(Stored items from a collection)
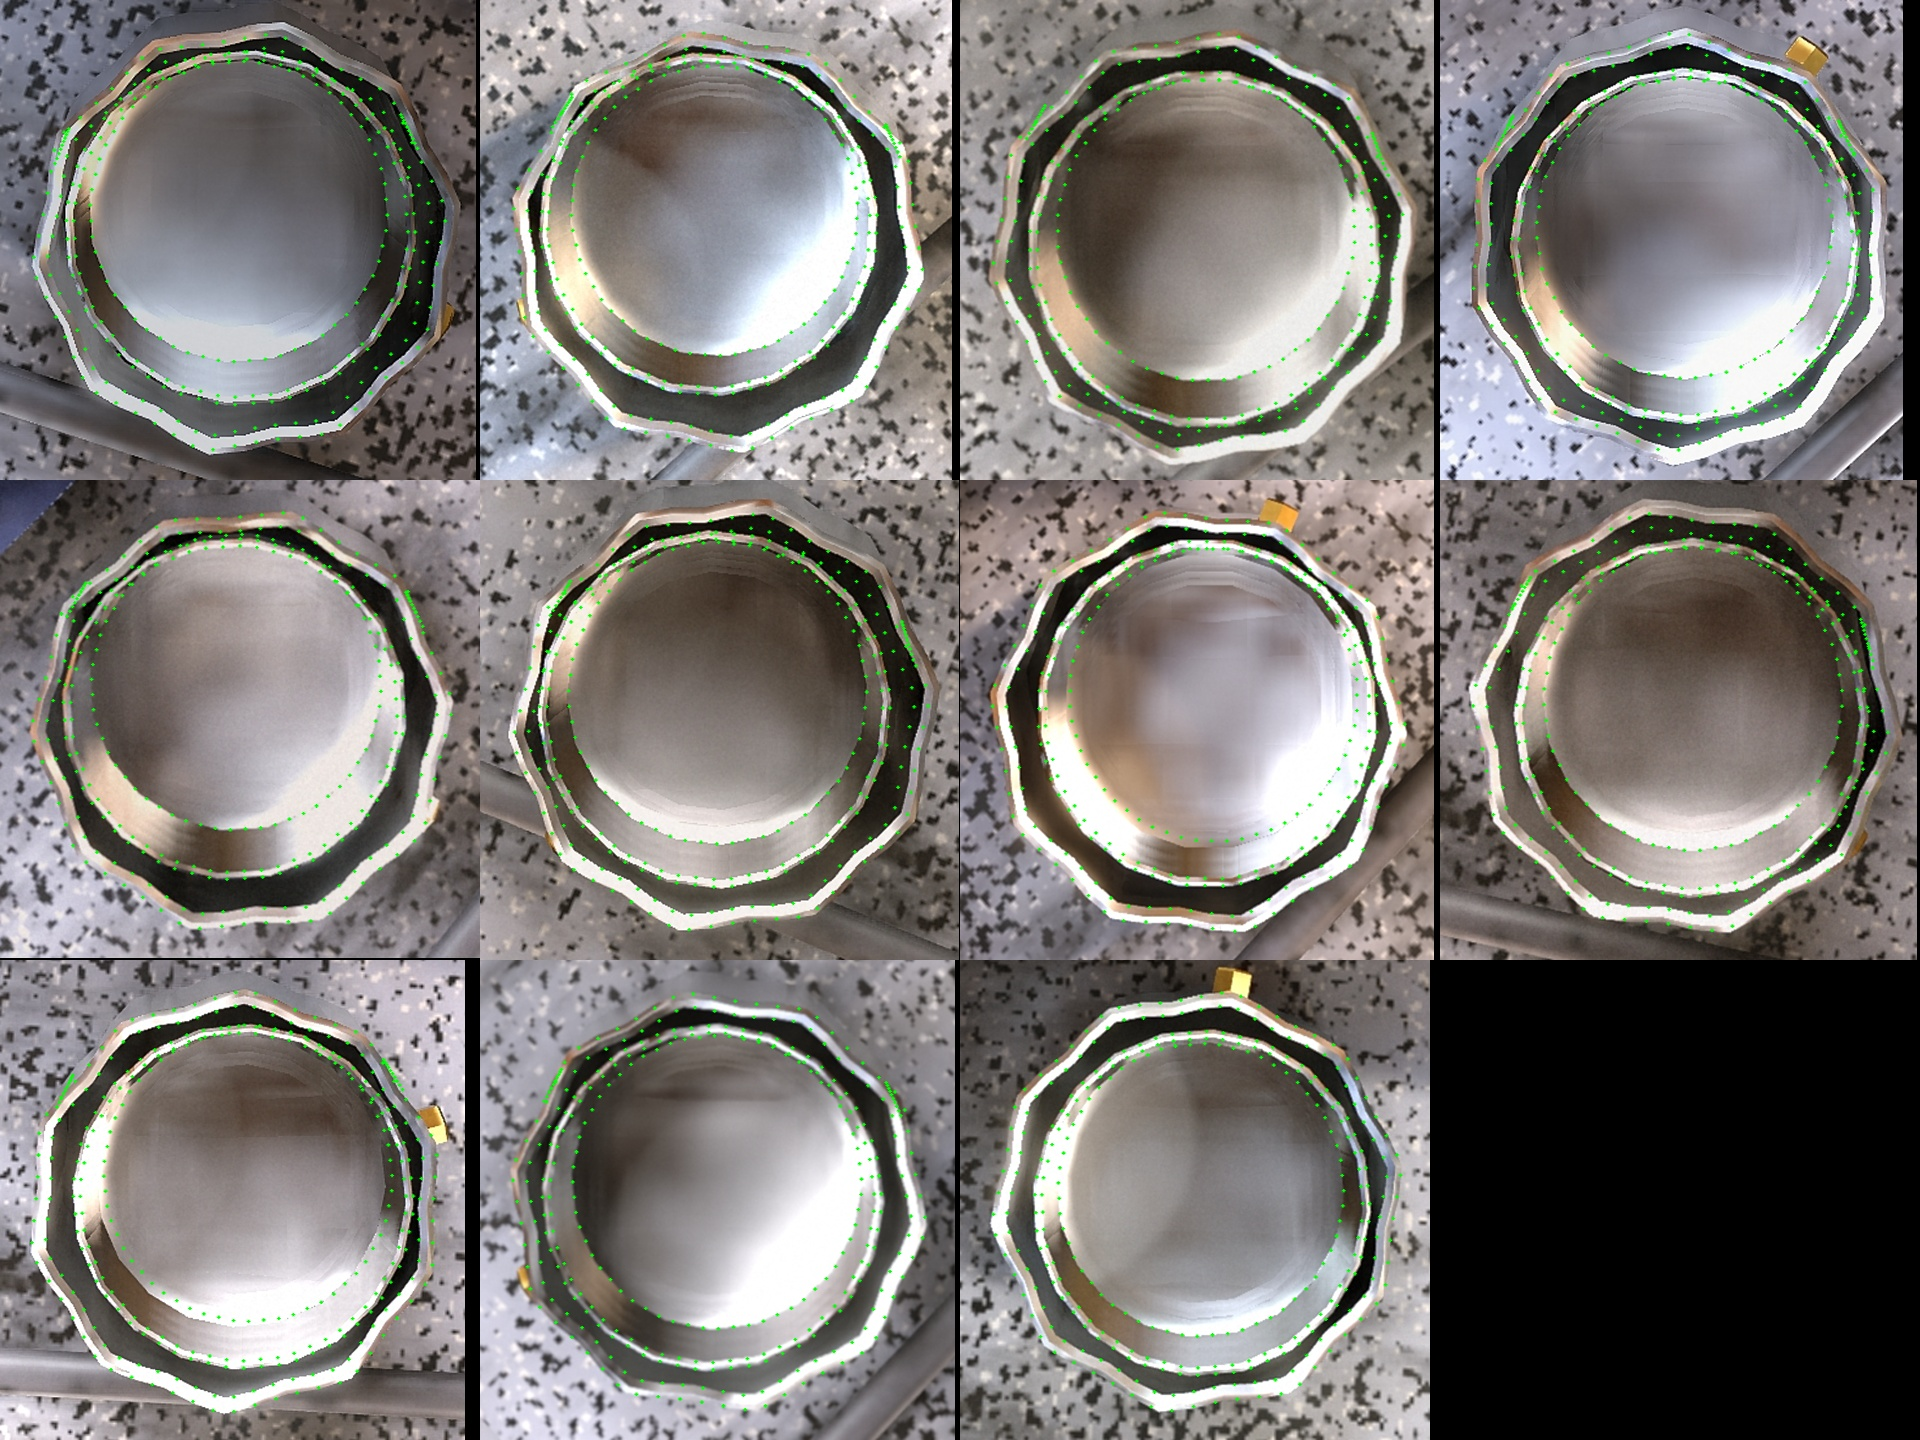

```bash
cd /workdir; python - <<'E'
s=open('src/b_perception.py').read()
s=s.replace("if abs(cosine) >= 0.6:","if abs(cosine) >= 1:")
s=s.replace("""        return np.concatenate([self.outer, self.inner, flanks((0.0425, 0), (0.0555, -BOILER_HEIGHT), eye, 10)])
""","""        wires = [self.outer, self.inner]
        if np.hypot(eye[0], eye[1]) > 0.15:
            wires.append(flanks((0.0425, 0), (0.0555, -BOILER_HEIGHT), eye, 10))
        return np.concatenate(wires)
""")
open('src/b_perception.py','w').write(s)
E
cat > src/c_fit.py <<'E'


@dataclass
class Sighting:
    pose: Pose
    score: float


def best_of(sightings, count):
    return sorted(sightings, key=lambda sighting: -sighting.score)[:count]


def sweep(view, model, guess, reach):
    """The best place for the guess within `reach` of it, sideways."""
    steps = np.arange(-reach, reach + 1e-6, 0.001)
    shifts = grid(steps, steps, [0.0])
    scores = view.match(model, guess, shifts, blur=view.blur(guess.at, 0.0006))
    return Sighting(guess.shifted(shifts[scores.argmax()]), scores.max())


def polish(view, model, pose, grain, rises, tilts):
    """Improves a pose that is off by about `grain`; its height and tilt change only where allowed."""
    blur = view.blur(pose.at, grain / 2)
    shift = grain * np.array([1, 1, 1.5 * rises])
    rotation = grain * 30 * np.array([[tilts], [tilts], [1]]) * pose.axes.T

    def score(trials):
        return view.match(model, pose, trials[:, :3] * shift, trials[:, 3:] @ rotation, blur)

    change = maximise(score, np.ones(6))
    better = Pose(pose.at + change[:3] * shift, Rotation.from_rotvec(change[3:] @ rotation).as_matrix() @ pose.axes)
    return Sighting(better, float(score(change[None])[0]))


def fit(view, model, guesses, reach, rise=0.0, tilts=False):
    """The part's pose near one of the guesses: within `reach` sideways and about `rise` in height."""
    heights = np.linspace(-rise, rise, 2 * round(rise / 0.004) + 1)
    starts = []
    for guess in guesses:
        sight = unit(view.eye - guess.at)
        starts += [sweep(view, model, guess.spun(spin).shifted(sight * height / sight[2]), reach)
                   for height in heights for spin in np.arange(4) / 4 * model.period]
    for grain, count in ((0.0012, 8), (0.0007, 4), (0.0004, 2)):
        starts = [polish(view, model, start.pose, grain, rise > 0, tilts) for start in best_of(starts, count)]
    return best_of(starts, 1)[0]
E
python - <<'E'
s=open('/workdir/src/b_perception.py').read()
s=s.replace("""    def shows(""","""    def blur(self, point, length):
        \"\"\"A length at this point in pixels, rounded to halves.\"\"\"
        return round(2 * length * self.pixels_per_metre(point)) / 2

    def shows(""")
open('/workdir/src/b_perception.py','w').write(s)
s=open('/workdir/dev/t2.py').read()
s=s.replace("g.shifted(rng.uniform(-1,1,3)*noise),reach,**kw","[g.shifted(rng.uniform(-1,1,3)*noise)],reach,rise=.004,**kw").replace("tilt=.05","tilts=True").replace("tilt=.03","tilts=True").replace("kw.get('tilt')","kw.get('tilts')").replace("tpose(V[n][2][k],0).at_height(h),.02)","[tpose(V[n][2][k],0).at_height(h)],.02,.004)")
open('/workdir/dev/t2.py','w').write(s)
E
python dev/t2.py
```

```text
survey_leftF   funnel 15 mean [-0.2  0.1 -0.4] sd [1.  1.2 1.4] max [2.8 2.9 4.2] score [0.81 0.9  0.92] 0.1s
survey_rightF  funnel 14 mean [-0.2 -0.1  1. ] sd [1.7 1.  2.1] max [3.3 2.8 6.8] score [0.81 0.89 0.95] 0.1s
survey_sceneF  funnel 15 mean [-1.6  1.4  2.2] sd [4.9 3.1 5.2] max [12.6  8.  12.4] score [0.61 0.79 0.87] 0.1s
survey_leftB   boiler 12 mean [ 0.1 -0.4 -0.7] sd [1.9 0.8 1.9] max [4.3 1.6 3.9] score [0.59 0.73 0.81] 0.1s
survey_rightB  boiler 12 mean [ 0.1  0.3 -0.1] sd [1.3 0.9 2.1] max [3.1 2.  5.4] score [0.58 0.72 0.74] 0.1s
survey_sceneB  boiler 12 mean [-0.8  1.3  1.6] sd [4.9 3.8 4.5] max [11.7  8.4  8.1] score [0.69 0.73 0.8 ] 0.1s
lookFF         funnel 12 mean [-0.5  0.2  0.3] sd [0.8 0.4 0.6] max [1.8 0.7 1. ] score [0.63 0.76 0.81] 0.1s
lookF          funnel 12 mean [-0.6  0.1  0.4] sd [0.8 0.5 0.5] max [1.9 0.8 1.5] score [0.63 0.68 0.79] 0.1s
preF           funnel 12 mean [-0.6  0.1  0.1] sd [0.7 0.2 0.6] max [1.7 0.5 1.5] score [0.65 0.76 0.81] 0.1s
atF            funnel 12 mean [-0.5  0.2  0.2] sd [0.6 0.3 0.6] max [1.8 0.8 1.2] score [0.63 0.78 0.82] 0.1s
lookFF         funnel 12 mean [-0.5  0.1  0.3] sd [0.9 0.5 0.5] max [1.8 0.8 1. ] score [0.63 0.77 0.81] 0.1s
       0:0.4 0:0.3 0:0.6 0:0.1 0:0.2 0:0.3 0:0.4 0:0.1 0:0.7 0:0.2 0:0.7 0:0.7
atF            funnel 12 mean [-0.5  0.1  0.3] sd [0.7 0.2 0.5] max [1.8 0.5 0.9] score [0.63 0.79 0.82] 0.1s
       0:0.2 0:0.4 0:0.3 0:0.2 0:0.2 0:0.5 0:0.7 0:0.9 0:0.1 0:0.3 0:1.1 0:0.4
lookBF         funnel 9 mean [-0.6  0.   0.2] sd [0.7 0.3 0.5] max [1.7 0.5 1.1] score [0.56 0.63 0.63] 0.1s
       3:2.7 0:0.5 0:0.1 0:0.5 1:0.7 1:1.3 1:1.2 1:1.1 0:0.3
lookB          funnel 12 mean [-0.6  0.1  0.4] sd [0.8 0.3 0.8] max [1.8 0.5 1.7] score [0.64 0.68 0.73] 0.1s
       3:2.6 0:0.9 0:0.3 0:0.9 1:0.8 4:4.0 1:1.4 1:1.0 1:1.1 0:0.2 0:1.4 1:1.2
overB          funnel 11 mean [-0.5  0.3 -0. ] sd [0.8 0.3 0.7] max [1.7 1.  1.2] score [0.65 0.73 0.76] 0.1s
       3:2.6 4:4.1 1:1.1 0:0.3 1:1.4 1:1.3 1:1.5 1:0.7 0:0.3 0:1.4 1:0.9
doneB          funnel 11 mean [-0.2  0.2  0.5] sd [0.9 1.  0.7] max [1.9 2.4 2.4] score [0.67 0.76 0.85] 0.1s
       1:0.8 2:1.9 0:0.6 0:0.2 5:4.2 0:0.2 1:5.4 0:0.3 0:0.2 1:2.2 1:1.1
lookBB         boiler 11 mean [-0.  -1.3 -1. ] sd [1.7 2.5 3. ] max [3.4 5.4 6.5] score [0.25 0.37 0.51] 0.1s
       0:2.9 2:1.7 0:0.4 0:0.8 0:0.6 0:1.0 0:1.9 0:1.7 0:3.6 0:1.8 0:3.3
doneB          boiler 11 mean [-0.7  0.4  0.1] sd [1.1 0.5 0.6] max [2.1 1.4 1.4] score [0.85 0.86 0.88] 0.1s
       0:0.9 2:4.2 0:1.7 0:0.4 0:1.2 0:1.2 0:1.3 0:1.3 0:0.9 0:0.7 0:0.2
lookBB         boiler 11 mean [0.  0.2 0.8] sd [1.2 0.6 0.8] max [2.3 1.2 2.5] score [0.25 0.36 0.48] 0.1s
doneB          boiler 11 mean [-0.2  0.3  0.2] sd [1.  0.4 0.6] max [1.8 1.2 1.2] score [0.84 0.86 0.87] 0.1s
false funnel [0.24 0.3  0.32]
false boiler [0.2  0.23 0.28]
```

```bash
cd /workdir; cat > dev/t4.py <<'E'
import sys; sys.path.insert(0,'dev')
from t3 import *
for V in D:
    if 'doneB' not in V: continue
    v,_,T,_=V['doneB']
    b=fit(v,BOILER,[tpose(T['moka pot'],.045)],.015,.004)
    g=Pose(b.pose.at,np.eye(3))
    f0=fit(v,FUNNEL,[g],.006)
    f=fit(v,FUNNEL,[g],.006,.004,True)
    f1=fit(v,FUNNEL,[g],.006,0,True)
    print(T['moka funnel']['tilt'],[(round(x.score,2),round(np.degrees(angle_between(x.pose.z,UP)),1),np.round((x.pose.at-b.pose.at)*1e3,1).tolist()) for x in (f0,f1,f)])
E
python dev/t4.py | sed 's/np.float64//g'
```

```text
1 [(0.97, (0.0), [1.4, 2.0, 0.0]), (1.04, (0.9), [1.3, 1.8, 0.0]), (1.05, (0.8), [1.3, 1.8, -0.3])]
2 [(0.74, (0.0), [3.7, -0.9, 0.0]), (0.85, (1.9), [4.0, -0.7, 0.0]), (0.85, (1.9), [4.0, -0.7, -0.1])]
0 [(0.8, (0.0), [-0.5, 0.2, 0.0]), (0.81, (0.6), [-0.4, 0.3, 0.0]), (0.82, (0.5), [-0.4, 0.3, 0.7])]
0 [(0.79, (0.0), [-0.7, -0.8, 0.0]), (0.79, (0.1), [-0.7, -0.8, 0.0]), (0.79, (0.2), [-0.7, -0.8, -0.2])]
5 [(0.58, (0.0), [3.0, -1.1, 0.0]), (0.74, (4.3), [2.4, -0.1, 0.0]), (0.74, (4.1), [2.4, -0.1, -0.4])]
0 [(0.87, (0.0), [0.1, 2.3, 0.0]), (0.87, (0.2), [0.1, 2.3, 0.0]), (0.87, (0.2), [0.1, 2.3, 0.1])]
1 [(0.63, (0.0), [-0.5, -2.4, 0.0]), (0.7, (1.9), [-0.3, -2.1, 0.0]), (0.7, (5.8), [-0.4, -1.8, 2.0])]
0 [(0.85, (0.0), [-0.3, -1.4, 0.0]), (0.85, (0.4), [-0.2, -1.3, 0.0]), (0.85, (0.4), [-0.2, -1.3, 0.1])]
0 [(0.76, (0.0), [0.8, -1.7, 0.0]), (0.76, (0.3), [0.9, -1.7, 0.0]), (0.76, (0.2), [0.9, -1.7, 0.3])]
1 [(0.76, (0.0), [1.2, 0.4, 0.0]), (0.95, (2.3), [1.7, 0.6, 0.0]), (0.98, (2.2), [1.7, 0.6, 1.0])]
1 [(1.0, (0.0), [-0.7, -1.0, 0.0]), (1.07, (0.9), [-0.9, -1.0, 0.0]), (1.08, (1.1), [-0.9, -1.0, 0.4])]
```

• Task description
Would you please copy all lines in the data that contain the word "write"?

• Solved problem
open('src/b_perception.py','w').write(s)
open('/workdir/src/b_perception.py','w').write(s)
open('/workdir/dev/t2.py','w').write(s)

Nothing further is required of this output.